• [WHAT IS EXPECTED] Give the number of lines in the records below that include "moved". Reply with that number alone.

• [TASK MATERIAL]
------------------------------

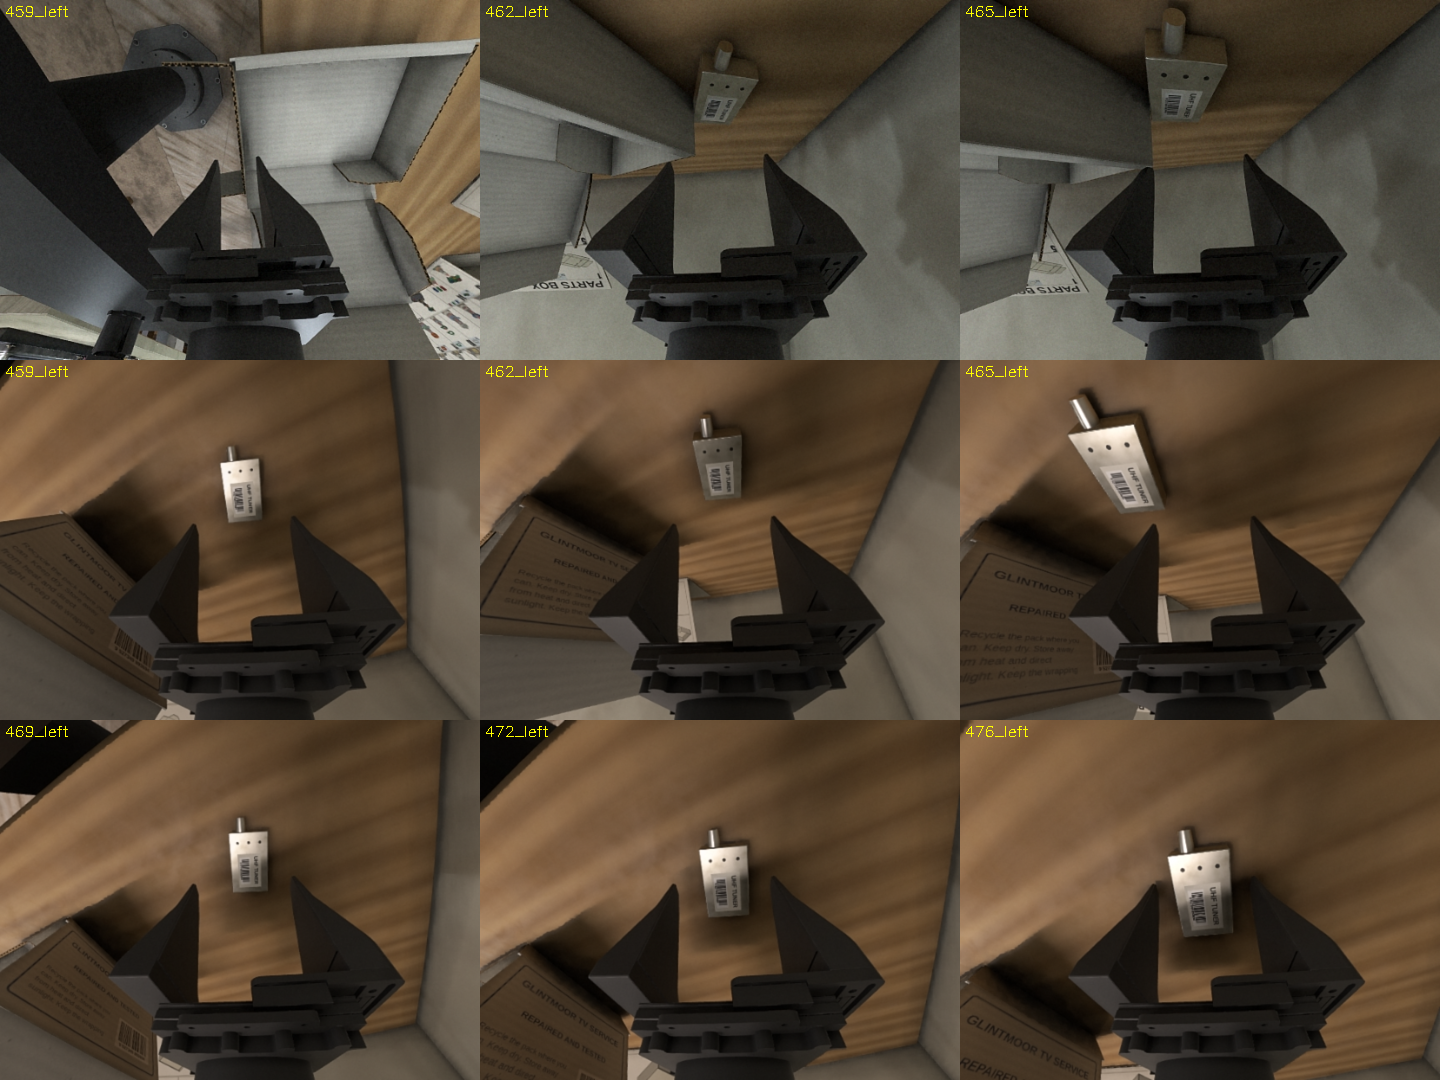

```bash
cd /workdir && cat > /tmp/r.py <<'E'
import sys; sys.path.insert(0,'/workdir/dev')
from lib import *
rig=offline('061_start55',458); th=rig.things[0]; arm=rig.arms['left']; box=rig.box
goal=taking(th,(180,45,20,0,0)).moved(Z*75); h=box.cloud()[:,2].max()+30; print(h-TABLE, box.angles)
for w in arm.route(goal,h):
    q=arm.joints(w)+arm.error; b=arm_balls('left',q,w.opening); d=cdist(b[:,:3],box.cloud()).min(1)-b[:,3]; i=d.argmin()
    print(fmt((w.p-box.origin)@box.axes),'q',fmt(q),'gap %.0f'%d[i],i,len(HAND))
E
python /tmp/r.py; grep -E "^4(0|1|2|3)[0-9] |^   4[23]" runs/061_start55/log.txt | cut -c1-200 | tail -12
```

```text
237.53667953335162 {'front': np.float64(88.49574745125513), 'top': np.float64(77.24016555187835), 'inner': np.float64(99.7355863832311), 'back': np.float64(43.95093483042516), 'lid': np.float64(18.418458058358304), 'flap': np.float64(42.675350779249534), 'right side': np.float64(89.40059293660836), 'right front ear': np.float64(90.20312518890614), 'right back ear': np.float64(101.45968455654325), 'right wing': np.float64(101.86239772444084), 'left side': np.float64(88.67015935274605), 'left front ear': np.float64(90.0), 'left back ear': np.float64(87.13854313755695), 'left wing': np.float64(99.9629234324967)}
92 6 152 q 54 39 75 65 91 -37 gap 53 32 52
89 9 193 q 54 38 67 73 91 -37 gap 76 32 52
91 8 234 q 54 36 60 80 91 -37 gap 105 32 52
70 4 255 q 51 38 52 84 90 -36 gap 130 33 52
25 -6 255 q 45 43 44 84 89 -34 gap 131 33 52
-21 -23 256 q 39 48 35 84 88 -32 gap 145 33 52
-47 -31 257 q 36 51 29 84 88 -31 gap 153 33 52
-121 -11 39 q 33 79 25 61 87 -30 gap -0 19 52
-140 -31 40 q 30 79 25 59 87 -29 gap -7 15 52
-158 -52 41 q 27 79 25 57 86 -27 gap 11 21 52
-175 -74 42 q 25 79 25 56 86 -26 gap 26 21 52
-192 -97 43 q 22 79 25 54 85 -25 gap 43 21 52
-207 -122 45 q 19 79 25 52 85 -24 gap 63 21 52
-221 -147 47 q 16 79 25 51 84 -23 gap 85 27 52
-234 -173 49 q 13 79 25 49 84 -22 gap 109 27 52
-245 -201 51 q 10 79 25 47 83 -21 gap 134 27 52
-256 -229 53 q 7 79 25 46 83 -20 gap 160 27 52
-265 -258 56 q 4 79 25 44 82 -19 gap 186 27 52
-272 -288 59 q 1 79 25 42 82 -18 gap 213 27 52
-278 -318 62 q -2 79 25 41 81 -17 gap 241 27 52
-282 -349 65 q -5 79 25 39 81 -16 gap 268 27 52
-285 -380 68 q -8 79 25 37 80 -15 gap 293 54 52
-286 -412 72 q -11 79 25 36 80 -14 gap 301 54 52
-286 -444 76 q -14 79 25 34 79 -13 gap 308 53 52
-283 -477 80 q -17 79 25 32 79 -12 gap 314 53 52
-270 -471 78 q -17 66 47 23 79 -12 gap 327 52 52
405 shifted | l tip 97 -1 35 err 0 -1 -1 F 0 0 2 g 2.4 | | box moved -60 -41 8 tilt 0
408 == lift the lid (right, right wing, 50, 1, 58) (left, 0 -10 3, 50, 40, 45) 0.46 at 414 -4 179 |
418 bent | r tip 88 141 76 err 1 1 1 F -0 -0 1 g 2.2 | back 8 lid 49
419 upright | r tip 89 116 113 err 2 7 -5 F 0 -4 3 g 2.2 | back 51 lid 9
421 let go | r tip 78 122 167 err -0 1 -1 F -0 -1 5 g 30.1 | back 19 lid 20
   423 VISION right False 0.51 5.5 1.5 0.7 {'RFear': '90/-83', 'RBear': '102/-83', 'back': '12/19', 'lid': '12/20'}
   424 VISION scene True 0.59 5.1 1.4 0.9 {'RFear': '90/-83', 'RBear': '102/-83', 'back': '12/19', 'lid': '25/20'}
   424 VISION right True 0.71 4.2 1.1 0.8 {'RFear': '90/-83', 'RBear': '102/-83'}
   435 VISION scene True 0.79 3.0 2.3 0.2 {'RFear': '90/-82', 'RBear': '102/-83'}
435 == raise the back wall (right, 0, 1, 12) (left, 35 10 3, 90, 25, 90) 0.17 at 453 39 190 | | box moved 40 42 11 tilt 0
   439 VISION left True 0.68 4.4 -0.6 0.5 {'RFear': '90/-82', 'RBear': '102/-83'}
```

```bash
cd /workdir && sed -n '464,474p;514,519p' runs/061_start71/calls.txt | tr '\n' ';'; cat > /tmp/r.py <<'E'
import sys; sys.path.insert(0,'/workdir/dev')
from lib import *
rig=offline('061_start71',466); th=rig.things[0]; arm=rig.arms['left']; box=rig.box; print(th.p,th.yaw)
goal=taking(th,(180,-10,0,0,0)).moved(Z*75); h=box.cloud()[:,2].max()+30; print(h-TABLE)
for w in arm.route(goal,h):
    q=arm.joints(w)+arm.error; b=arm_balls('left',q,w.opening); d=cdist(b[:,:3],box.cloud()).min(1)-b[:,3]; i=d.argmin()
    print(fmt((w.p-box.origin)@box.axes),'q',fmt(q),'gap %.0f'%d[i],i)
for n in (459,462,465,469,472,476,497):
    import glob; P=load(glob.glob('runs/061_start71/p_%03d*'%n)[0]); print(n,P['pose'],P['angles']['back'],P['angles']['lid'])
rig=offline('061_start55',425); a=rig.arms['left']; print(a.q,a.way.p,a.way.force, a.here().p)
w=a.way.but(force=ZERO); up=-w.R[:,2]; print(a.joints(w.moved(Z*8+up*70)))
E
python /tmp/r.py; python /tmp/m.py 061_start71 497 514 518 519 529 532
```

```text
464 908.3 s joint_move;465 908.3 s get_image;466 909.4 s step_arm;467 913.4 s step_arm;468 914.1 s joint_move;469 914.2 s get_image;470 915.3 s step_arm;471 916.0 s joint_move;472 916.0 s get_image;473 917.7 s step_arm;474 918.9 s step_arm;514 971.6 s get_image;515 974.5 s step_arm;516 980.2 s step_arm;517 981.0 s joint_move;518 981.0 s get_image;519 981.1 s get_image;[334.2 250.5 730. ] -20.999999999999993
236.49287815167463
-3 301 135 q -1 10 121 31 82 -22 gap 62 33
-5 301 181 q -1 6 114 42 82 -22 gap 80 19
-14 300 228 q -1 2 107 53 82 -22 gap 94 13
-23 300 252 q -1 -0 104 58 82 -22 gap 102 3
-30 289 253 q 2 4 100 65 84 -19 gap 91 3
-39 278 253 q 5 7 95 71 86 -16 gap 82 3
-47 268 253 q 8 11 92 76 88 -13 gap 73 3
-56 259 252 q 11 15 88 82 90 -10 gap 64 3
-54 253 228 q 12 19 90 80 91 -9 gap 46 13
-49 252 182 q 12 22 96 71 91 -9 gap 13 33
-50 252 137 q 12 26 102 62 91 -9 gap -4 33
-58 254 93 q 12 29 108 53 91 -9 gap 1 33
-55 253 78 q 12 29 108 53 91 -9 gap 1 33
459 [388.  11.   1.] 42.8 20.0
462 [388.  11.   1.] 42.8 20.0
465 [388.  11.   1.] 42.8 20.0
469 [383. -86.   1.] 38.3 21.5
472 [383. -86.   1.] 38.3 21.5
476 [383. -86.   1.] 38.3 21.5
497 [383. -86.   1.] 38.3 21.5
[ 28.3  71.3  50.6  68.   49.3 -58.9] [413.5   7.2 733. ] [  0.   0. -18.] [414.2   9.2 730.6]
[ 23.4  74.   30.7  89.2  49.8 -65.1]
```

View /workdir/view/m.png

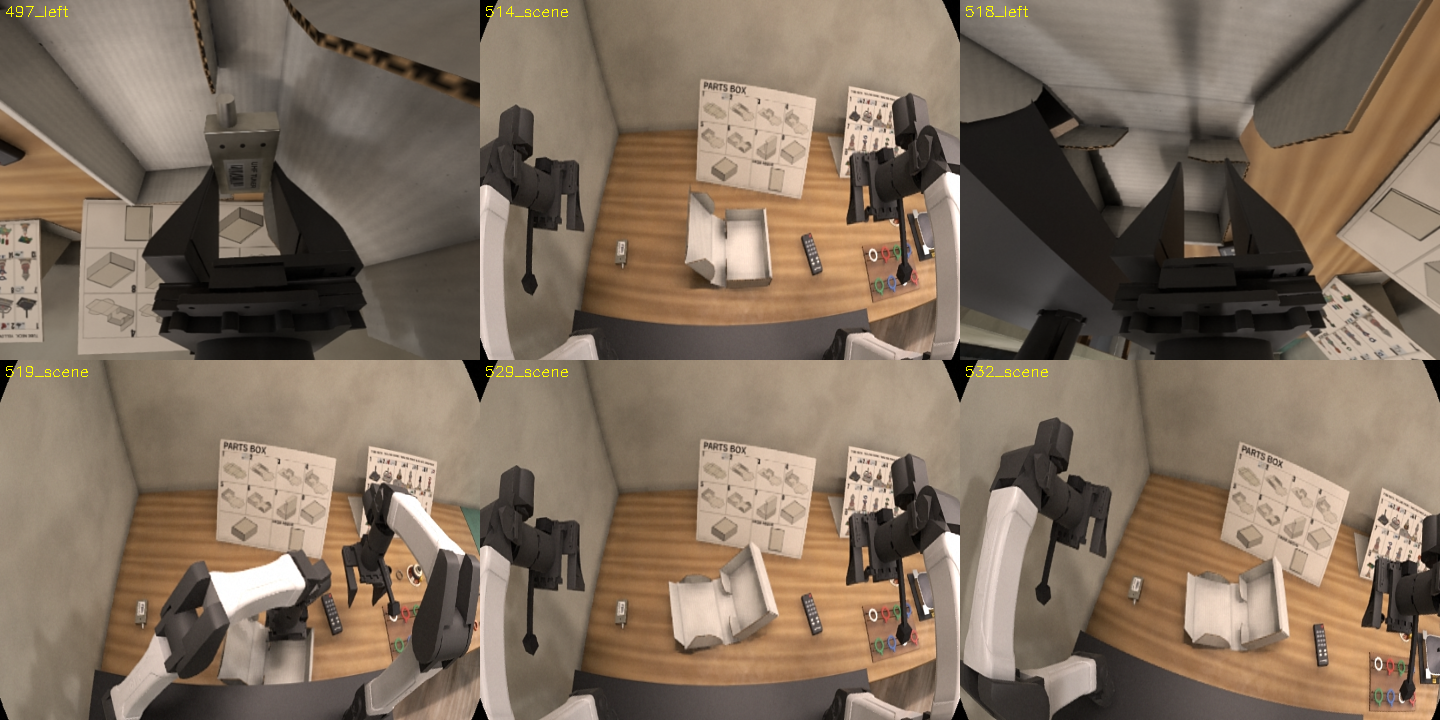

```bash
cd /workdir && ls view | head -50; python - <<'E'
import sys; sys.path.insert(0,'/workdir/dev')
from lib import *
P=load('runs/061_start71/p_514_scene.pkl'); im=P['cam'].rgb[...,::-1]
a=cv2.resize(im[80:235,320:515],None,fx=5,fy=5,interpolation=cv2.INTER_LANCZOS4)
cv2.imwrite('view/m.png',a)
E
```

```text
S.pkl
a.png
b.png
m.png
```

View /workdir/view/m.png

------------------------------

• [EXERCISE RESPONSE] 5